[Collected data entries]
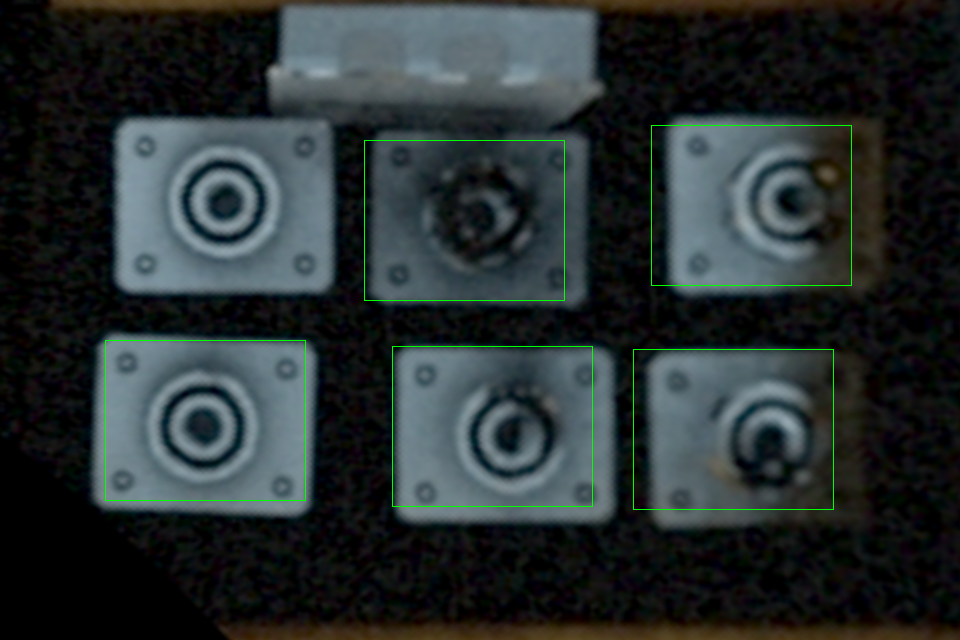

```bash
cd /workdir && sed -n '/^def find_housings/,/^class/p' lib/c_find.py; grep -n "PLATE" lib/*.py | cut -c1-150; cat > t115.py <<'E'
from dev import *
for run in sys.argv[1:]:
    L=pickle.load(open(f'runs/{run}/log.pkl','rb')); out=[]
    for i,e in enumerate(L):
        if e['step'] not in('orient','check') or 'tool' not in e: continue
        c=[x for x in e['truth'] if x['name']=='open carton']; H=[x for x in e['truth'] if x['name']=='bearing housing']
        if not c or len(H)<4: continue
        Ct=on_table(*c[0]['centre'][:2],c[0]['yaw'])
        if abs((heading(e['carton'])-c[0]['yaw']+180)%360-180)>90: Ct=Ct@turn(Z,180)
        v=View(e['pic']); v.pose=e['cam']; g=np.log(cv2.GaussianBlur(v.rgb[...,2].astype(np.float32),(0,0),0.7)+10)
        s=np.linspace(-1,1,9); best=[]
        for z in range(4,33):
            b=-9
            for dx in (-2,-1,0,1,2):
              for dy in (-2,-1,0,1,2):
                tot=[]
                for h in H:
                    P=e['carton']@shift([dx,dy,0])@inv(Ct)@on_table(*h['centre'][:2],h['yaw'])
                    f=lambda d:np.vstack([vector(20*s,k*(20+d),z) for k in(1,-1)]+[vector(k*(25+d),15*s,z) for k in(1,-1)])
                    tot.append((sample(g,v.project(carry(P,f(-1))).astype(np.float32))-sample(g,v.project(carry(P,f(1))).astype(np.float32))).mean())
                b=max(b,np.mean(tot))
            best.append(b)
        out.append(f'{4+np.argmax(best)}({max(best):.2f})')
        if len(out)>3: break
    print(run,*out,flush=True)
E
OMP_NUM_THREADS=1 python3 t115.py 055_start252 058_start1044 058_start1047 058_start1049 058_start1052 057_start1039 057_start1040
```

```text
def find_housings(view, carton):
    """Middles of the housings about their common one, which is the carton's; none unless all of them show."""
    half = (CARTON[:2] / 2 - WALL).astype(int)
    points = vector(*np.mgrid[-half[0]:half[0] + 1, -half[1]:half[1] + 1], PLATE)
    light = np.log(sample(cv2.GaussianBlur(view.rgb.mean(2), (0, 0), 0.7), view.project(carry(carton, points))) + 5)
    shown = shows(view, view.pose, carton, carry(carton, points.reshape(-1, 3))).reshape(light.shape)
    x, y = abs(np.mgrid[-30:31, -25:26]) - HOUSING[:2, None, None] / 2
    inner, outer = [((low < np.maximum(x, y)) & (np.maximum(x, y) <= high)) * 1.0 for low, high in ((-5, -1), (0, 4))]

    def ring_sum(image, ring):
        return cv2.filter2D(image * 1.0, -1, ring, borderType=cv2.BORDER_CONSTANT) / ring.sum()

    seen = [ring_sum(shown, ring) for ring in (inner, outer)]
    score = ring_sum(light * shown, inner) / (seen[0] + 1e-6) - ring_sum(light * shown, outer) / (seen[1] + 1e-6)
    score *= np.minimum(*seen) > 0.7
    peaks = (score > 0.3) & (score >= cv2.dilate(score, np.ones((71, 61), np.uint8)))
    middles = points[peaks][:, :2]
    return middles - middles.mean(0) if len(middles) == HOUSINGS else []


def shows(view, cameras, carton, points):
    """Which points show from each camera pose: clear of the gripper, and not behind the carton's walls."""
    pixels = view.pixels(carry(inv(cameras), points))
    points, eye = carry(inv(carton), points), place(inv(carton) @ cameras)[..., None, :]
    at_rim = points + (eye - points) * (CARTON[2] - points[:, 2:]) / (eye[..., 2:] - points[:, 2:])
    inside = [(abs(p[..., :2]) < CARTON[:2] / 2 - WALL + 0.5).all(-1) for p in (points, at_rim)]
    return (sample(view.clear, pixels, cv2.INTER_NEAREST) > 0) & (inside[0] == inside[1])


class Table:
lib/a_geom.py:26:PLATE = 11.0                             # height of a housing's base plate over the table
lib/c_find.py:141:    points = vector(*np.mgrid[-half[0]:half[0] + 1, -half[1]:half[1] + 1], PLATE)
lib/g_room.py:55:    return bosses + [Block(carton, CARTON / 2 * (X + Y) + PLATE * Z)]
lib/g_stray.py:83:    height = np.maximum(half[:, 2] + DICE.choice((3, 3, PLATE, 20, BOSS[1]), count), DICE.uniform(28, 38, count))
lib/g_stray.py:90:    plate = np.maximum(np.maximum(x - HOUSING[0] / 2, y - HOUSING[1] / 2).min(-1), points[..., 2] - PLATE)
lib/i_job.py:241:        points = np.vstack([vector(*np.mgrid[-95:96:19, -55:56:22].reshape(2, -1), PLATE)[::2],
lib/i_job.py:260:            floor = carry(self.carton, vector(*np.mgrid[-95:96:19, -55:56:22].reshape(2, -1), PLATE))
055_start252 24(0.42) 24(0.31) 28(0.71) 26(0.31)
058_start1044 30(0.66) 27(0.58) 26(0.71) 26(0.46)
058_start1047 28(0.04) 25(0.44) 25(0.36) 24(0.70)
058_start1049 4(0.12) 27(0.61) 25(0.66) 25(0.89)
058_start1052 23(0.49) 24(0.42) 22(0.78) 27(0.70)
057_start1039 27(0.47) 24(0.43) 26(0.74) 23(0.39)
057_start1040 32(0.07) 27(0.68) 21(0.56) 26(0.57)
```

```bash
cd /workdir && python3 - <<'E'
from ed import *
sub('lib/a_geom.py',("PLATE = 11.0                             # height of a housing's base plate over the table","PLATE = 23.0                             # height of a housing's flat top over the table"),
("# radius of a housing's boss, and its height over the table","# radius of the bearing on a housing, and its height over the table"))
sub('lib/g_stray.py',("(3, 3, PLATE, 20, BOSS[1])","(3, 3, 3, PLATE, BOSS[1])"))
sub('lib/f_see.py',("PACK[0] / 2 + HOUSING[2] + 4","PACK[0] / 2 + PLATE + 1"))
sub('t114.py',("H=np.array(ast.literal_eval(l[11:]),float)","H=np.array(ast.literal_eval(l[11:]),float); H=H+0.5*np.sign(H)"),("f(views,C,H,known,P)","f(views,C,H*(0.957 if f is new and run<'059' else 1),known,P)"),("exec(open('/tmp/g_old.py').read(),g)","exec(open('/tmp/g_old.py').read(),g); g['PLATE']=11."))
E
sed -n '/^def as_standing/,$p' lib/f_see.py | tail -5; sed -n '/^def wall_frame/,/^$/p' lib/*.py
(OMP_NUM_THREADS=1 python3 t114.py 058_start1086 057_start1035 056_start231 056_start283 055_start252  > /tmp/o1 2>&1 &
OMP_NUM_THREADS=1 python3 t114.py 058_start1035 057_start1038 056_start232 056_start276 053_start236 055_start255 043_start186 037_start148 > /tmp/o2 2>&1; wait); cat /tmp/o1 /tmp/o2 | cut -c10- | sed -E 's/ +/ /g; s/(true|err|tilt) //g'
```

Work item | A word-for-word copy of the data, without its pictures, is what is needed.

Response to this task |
```bash
cd /workdir && sed -n '/^def find_housings/,/^class/p' lib/c_find.py; grep -n "PLATE" lib/*.py | cut -c1-150; cat > t115.py <<'E'
from dev import *
for run in sys.argv[1:]:
    L=pickle.load(open(f'runs/{run}/log.pkl','rb')); out=[]
    for i,e in enumerate(L):
        if e['step'] not in('orient','check') or 'tool' not in e: continue
        c=[x for x in e['truth'] if x['name']=='open carton']; H=[x for x in e['truth'] if x['name']=='bearing housing']
        if not c or len(H)<4: continue
        Ct=on_table(*c[0]['centre'][:2],c[0]['yaw'])
        if abs((heading(e['carton'])-c[0]['yaw']+180)%360-180)>90: Ct=Ct@turn(Z,180)
        v=View(e['pic']); v.pose=e['cam']; g=np.log(cv2.GaussianBlur(v.rgb[...,2].astype(np.float32),(0,0),0.7)+10)
        s=np.linspace(-1,1,9); best=[]
        for z in range(4,33):
            b=-9
            for dx in (-2,-1,0,1,2):
              for dy in (-2,-1,0,1,2):
                tot=[]
                for h in H:
                    P=e['carton']@shift([dx,dy,0])@inv(Ct)@on_table(*h['centre'][:2],h['yaw'])
                    f=lambda d:np.vstack([vector(20*s,k*(20+d),z) for k in(1,-1)]+[vector(k*(25+d),15*s,z) for k in(1,-1)])
                    tot.append((sample(g,v.project(carry(P,f(-1))).astype(np.float32))-sample(g,v.project(carry(P,f(1))).astype(np.float32))).mean())
                b=max(b,np.mean(tot))
            best.append(b)
        out.append(f'{4+np.argmax(best)}({max(best):.2f})')
        if len(out)>3: break
    print(run,*out,flush=True)
E
OMP_NUM_THREADS=1 python3 t115.py 055_start252 058_start1044 058_start1047 058_start1049 058_start1052 057_start1039 057_start1040
```

```text
def find_housings(view, carton):
    """Middles of the housings about their common one, which is the carton's; none unless all of them show."""
    half = (CARTON[:2] / 2 - WALL).astype(int)
    points = vector(*np.mgrid[-half[0]:half[0] + 1, -half[1]:half[1] + 1], PLATE)
    light = np.log(sample(cv2.GaussianBlur(view.rgb.mean(2), (0, 0), 0.7), view.project(carry(carton, points))) + 5)
    shown = shows(view, view.pose, carton, carry(carton, points.reshape(-1, 3))).reshape(light.shape)
    x, y = abs(np.mgrid[-30:31, -25:26]) - HOUSING[:2, None, None] / 2
    inner, outer = [((low < np.maximum(x, y)) & (np.maximum(x, y) <= high)) * 1.0 for low, high in ((-5, -1), (0, 4))]

    def ring_sum(image, ring):
        return cv2.filter2D(image * 1.0, -1, ring, borderType=cv2.BORDER_CONSTANT) / ring.sum()

    seen = [ring_sum(shown, ring) for ring in (inner, outer)]
    score = ring_sum(light * shown, inner) / (seen[0] + 1e-6) - ring_sum(light * shown, outer) / (seen[1] + 1e-6)
    score *= np.minimum(*seen) > 0.7
    peaks = (score > 0.3) & (score >= cv2.dilate(score, np.ones((71, 61), np.uint8)))
    middles = points[peaks][:, :2]
    return middles - middles.mean(0) if len(middles) == HOUSINGS else []


def shows(view, cameras, carton, points):
    """Which points show from each camera pose: clear of the gripper, and not behind the carton's walls."""
    pixels = view.pixels(carry(inv(cameras), points))
    points, eye = carry(inv(carton), points), place(inv(carton) @ cameras)[..., None, :]
    at_rim = points + (eye - points) * (CARTON[2] - points[:, 2:]) / (eye[..., 2:] - points[:, 2:])
    inside = [(abs(p[..., :2]) < CARTON[:2] / 2 - WALL + 0.5).all(-1) for p in (points, at_rim)]
    return (sample(view.clear, pixels, cv2.INTER_NEAREST) > 0) & (inside[0] == inside[1])


class Table:
lib/a_geom.py:26:PLATE = 11.0                             # height of a housing's base plate over the table
lib/c_find.py:141:    points = vector(*np.mgrid[-half[0]:half[0] + 1, -half[1]:half[1] + 1], PLATE)
lib/g_room.py:55:    return bosses + [Block(carton, CARTON / 2 * (X + Y) + PLATE * Z)]
lib/g_stray.py:83:    height = np.maximum(half[:, 2] + DICE.choice((3, 3, PLATE, 20, BOSS[1]), count), DICE.uniform(28, 38, count))
lib/g_stray.py:90:    plate = np.maximum(np.maximum(x - HOUSING[0] / 2, y - HOUSING[1] / 2).min(-1), points[..., 2] - PLATE)
lib/i_job.py:241:        points = np.vstack([vector(*np.mgrid[-95:96:19, -55:56:22].reshape(2, -1), PLATE)[::2],
lib/i_job.py:260:            floor = carry(self.carton, vector(*np.mgrid[-95:96:19, -55:56:22].reshape(2, -1), PLATE))
055_start252 24(0.42) 24(0.31) 28(0.71) 26(0.31)
058_start1044 30(0.66) 27(0.58) 26(0.71) 26(0.46)
058_start1047 28(0.04) 25(0.44) 25(0.36) 24(0.70)
058_start1049 4(0.12) 27(0.61) 25(0.66) 25(0.89)
058_start1052 23(0.49) 24(0.42) 22(0.78) 27(0.70)
057_start1039 27(0.47) 24(0.43) 26(0.74) 23(0.39)
057_start1040 32(0.07) 27(0.68) 21(0.56) 26(0.57)
```

```bash
cd /workdir && python3 - <<'E'
from ed import *
sub('lib/a_geom.py',("PLATE = 11.0                             # height of a housing's base plate over the table","PLATE = 23.0                             # height of a housing's flat top over the table"),
("# radius of a housing's boss, and its height over the table","# radius of the bearing on a housing, and its height over the table"))
sub('lib/g_stray.py',("(3, 3, PLATE, 20, BOSS[1])","(3, 3, 3, PLATE, BOSS[1])"))
sub('lib/f_see.py',("PACK[0] / 2 + HOUSING[2] + 4","PACK[0] / 2 + PLATE + 1"))
sub('t114.py',("H=np.array(ast.literal_eval(l[11:]),float)","H=np.array(ast.literal_eval(l[11:]),float); H=H+0.5*np.sign(H)"),("f(views,C,H,known,P)","f(views,C,H*(0.957 if f is new and run<'059' else 1),known,P)"),("exec(open('/tmp/g_old.py').read(),g)","exec(open('/tmp/g_old.py').read(),g); g['PLATE']=11."))
E
sed -n '/^def as_standing/,$p' lib/f_see.py | tail -5; sed -n '/^def wall_frame/,/^$/p' lib/*.py
(OMP_NUM_THREADS=1 python3 t114.py 058_start1086 057_start1035 056_start231 056_start283 055_start252  > /tmp/o1 2>&1 &
OMP_NUM_THREADS=1 python3 t114.py 058_start1035 057_start1038 056_start232 056_start276 053_start236 055_start255 043_start186 037_start148 > /tmp/o2 2>&1; wait); cat /tmp/o1 /tmp/o2 | cut -c10- | sed -E 's/ +/ /g; s/(true|err|tilt) //g'
```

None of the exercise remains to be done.